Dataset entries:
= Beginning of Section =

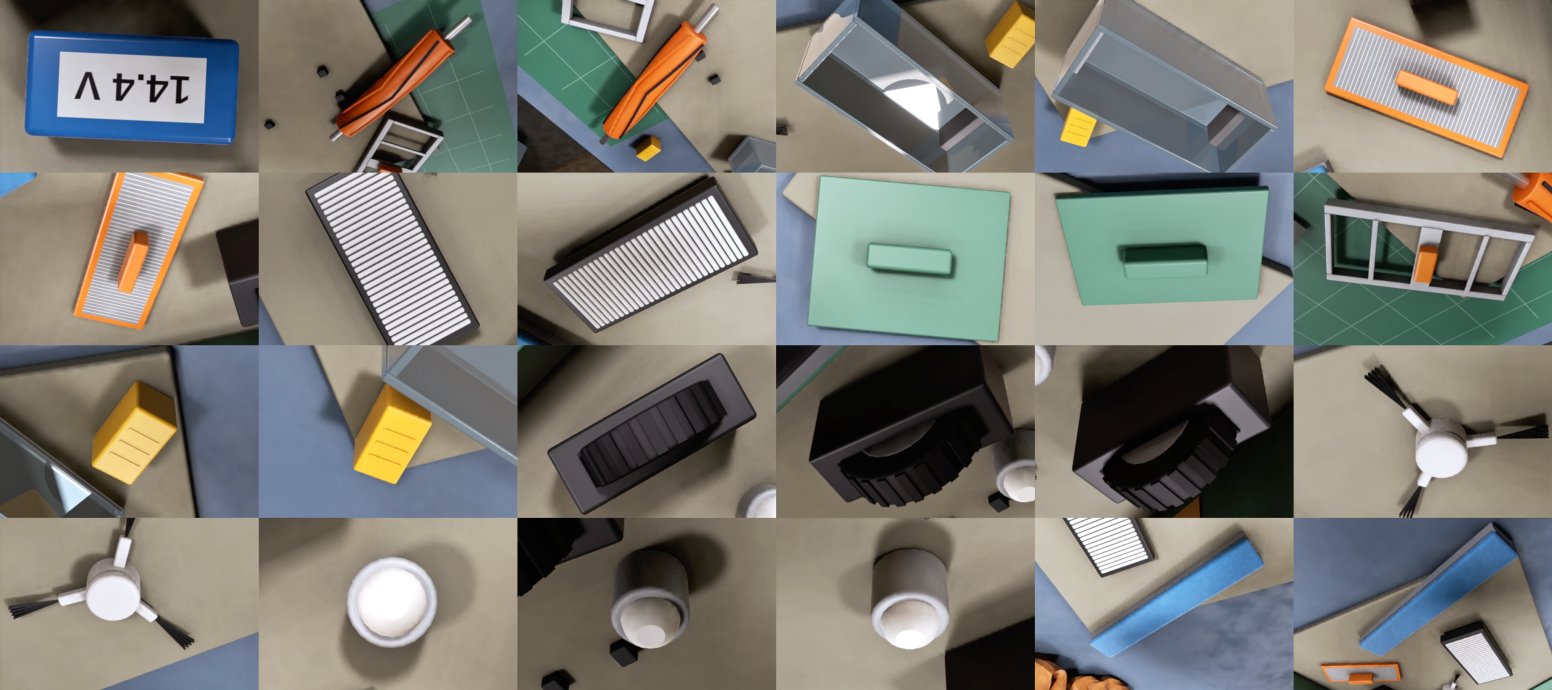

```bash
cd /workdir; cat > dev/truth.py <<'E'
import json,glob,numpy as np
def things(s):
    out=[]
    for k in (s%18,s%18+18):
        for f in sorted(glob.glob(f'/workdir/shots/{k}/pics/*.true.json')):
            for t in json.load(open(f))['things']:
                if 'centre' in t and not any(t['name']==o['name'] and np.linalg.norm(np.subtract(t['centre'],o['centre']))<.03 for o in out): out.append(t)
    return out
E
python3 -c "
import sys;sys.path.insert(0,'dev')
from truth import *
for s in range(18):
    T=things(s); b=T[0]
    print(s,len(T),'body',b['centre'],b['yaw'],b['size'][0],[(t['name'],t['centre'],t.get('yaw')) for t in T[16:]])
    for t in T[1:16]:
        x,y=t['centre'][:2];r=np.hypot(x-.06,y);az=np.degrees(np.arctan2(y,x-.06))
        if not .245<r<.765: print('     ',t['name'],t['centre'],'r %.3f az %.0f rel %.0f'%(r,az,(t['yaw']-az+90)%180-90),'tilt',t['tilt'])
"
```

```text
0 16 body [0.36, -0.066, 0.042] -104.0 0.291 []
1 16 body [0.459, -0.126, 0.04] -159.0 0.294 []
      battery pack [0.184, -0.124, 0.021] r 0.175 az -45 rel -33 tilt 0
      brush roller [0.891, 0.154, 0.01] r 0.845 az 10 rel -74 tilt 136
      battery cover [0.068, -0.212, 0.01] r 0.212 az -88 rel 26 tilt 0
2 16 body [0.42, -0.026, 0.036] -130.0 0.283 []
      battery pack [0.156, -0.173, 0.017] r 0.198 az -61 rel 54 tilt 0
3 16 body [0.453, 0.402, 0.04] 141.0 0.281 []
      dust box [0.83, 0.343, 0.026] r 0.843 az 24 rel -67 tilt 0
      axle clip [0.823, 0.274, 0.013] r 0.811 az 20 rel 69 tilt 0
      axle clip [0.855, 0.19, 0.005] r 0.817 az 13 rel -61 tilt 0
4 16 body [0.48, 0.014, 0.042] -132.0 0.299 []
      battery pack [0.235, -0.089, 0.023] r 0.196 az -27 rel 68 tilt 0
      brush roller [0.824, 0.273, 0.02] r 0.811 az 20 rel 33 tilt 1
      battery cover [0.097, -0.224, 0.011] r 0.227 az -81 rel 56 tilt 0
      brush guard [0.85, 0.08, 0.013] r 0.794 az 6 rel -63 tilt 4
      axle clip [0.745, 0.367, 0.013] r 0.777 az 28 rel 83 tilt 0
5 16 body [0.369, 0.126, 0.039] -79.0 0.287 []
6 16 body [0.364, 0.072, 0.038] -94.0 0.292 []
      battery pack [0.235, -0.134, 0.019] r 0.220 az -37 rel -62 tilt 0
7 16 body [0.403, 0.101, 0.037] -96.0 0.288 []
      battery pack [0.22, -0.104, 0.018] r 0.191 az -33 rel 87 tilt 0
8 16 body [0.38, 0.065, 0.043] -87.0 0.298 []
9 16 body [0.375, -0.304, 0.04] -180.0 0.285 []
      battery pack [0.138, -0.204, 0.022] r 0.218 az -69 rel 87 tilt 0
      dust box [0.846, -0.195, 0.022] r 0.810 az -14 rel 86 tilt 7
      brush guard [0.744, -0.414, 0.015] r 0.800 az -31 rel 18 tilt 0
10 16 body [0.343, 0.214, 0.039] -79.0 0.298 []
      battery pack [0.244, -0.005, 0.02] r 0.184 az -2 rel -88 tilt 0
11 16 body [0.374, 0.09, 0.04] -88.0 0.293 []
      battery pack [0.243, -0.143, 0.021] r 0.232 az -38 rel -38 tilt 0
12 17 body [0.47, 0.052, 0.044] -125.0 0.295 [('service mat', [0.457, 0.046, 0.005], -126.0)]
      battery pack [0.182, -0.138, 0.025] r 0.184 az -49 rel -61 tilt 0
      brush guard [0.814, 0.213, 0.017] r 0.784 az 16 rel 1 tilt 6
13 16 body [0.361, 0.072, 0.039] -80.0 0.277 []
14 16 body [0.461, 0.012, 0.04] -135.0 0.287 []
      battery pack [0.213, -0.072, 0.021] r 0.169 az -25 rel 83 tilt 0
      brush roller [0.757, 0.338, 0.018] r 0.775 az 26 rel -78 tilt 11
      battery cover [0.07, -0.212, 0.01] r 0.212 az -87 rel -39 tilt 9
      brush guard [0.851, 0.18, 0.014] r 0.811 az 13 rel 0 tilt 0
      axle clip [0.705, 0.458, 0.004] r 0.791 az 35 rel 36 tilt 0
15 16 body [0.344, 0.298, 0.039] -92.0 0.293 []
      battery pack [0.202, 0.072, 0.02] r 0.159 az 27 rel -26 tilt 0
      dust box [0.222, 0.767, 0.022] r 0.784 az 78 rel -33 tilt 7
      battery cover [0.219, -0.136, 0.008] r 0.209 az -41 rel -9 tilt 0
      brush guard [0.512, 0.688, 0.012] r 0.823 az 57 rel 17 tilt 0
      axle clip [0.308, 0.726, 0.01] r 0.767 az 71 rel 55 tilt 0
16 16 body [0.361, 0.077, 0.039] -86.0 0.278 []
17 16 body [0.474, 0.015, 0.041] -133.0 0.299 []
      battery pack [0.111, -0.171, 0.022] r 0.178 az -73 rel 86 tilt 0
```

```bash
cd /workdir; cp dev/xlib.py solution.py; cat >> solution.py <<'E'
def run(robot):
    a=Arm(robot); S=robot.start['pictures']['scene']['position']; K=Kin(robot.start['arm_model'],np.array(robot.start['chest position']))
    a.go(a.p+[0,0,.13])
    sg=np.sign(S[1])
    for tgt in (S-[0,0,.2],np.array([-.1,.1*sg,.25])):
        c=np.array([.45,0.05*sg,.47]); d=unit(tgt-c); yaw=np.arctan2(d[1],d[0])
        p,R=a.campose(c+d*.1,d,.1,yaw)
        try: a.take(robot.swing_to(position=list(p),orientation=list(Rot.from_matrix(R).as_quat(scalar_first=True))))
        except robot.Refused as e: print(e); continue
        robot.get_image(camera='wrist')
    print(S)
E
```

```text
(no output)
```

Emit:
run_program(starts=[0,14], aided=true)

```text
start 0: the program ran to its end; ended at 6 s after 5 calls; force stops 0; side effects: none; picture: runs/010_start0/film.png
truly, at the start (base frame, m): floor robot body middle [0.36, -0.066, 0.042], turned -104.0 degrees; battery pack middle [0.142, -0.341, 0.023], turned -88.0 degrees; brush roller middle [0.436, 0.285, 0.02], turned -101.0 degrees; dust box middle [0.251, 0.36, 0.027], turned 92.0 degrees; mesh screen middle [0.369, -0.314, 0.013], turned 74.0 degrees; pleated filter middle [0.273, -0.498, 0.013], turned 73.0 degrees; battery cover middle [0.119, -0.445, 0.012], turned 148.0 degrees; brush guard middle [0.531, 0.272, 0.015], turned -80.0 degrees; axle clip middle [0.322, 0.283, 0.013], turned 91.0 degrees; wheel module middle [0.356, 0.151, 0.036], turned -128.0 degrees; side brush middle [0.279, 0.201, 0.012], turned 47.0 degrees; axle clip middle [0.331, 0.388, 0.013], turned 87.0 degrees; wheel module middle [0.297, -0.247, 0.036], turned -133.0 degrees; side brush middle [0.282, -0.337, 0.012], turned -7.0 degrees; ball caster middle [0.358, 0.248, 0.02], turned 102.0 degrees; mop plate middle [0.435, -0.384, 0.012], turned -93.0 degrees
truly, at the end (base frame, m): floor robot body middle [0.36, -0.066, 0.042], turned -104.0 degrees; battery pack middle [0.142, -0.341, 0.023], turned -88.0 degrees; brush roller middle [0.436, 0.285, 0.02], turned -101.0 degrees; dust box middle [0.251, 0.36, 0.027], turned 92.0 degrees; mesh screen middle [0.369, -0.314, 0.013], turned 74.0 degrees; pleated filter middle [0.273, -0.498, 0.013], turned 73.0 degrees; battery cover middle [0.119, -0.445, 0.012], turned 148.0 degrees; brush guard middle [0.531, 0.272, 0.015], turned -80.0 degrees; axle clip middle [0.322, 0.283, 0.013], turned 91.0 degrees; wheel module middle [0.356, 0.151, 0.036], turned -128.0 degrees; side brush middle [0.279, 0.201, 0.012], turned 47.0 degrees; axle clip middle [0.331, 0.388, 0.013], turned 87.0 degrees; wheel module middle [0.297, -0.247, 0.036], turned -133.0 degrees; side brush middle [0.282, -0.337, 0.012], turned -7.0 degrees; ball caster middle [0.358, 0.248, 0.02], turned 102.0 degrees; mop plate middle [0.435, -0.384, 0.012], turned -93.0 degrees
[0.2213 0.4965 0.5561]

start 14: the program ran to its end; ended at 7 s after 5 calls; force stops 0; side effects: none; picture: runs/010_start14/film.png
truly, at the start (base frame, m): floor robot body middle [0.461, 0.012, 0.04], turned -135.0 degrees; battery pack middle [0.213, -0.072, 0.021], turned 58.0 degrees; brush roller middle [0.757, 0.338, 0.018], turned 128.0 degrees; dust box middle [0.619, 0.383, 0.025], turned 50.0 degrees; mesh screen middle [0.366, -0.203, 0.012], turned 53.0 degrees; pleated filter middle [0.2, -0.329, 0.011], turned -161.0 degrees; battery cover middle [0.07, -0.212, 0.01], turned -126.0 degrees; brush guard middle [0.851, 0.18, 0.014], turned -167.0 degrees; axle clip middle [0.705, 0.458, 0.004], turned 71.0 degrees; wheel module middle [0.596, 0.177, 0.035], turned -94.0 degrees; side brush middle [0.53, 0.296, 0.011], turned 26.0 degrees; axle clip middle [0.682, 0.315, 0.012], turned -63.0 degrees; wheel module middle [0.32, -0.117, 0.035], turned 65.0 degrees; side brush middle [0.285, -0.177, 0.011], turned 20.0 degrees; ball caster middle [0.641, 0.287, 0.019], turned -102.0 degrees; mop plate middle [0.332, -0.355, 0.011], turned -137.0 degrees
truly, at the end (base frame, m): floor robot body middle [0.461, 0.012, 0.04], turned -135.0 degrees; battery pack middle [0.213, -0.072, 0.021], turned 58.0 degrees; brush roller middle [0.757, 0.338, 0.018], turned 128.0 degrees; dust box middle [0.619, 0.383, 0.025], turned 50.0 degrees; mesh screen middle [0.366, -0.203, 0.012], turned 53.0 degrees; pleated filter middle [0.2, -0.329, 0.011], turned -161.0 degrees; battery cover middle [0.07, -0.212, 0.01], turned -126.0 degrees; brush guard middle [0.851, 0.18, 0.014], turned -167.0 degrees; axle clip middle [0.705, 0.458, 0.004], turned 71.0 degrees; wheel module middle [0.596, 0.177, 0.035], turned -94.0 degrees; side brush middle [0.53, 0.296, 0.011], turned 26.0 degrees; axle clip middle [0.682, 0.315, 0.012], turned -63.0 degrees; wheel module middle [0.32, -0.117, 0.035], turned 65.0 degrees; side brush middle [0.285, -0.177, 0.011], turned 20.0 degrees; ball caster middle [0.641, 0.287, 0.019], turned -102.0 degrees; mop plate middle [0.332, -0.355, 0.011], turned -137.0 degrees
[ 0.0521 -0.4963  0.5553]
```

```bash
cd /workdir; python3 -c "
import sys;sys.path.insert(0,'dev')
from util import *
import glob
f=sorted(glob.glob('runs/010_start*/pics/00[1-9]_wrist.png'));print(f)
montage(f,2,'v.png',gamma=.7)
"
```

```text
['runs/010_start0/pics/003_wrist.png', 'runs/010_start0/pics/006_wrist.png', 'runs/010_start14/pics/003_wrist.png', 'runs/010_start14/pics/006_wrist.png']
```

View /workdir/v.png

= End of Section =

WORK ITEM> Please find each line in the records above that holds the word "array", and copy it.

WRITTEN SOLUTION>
    a=Arm(robot); S=robot.start['pictures']['scene']['position']; K=Kin(robot.start['arm_model'],np.array(robot.start['chest position']))
    for tgt in (S-[0,0,.2],np.array([-.1,.1*sg,.25])):
        c=np.array([.45,0.05*sg,.47]); d=unit(tgt-c); yaw=np.arctan2(d[1],d[0])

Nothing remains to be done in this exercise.